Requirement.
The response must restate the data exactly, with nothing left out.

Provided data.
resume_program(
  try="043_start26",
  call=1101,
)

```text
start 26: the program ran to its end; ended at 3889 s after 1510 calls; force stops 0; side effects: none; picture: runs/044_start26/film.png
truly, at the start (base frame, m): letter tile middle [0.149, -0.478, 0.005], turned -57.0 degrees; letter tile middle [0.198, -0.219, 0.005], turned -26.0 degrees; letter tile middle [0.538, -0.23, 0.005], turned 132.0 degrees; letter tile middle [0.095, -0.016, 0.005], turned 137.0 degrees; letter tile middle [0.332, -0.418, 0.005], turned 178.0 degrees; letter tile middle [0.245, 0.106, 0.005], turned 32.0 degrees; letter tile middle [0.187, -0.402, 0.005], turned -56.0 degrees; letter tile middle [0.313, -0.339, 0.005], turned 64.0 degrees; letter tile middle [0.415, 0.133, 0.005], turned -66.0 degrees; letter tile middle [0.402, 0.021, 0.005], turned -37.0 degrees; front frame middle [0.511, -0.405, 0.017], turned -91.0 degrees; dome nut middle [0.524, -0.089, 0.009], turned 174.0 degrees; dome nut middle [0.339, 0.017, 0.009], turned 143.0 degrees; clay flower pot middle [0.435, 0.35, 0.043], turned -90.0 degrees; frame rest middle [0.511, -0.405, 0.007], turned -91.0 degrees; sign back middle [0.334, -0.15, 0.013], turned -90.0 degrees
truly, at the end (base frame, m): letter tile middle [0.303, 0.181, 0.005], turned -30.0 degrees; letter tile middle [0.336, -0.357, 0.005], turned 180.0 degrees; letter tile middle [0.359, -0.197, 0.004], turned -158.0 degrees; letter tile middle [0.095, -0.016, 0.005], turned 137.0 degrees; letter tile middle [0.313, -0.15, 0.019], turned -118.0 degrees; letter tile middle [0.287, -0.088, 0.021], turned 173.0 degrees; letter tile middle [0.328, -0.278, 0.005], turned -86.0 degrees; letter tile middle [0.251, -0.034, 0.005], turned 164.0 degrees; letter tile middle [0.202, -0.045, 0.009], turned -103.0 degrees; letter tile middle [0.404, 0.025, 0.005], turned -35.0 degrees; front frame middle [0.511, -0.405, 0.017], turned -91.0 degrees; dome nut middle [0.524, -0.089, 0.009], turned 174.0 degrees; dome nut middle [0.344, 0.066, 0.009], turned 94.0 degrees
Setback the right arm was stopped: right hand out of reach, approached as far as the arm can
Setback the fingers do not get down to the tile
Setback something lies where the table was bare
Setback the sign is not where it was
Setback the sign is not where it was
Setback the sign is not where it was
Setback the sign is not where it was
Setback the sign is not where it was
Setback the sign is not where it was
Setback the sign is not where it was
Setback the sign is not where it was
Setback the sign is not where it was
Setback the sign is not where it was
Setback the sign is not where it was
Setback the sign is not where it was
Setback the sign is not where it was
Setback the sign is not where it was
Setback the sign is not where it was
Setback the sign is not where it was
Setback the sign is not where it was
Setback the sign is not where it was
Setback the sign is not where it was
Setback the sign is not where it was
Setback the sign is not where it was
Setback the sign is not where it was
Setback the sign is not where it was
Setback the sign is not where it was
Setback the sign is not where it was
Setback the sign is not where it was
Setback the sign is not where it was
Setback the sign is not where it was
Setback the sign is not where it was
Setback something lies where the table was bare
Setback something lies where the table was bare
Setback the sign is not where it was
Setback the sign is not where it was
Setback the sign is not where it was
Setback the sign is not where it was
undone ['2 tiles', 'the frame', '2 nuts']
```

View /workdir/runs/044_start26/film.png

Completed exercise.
resume_program(
  try="043_start26",
  call=1101,
)

```text
start 26: the program ran to its end; ended at 3889 s after 1510 calls; force stops 0; side effects: none; picture: runs/044_start26/film.png
truly, at the start (base frame, m): letter tile middle [0.149, -0.478, 0.005], turned -57.0 degrees; letter tile middle [0.198, -0.219, 0.005], turned -26.0 degrees; letter tile middle [0.538, -0.23, 0.005], turned 132.0 degrees; letter tile middle [0.095, -0.016, 0.005], turned 137.0 degrees; letter tile middle [0.332, -0.418, 0.005], turned 178.0 degrees; letter tile middle [0.245, 0.106, 0.005], turned 32.0 degrees; letter tile middle [0.187, -0.402, 0.005], turned -56.0 degrees; letter tile middle [0.313, -0.339, 0.005], turned 64.0 degrees; letter tile middle [0.415, 0.133, 0.005], turned -66.0 degrees; letter tile middle [0.402, 0.021, 0.005], turned -37.0 degrees; front frame middle [0.511, -0.405, 0.017], turned -91.0 degrees; dome nut middle [0.524, -0.089, 0.009], turned 174.0 degrees; dome nut middle [0.339, 0.017, 0.009], turned 143.0 degrees; clay flower pot middle [0.435, 0.35, 0.043], turned -90.0 degrees; frame rest middle [0.511, -0.405, 0.007], turned -91.0 degrees; sign back middle [0.334, -0.15, 0.013], turned -90.0 degrees
truly, at the end (base frame, m): letter tile middle [0.303, 0.181, 0.005], turned -30.0 degrees; letter tile middle [0.336, -0.357, 0.005], turned 180.0 degrees; letter tile middle [0.359, -0.197, 0.004], turned -158.0 degrees; letter tile middle [0.095, -0.016, 0.005], turned 137.0 degrees; letter tile middle [0.313, -0.15, 0.019], turned -118.0 degrees; letter tile middle [0.287, -0.088, 0.021], turned 173.0 degrees; letter tile middle [0.328, -0.278, 0.005], turned -86.0 degrees; letter tile middle [0.251, -0.034, 0.005], turned 164.0 degrees; letter tile middle [0.202, -0.045, 0.009], turned -103.0 degrees; letter tile middle [0.404, 0.025, 0.005], turned -35.0 degrees; front frame middle [0.511, -0.405, 0.017], turned -91.0 degrees; dome nut middle [0.524, -0.089, 0.009], turned 174.0 degrees; dome nut middle [0.344, 0.066, 0.009], turned 94.0 degrees
Setback the right arm was stopped: right hand out of reach, approached as far as the arm can
Setback the fingers do not get down to the tile
Setback something lies where the table was bare
Setback the sign is not where it was
Setback the sign is not where it was
Setback the sign is not where it was
Setback the sign is not where it was
Setback the sign is not where it was
Setback the sign is not where it was
Setback the sign is not where it was
Setback the sign is not where it was
Setback the sign is not where it was
Setback the sign is not where it was
Setback the sign is not where it was
Setback the sign is not where it was
Setback the sign is not where it was
Setback the sign is not where it was
Setback the sign is not where it was
Setback the sign is not where it was
Setback the sign is not where it was
Setback the sign is not where it was
Setback the sign is not where it was
Setback the sign is not where it was
Setback the sign is not where it was
Setback the sign is not where it was
Setback the sign is not where it was
Setback the sign is not where it was
Setback the sign is not where it was
Setback the sign is not where it was
Setback the sign is not where it was
Setback the sign is not where it was
Setback the sign is not where it was
Setback something lies where the table was bare
Setback something lies where the table was bare
Setback the sign is not where it was
Setback the sign is not where it was
Setback the sign is not where it was
Setback the sign is not where it was
undone ['2 tiles', 'the frame', '2 nuts']
```

View /workdir/runs/044_start26/film.png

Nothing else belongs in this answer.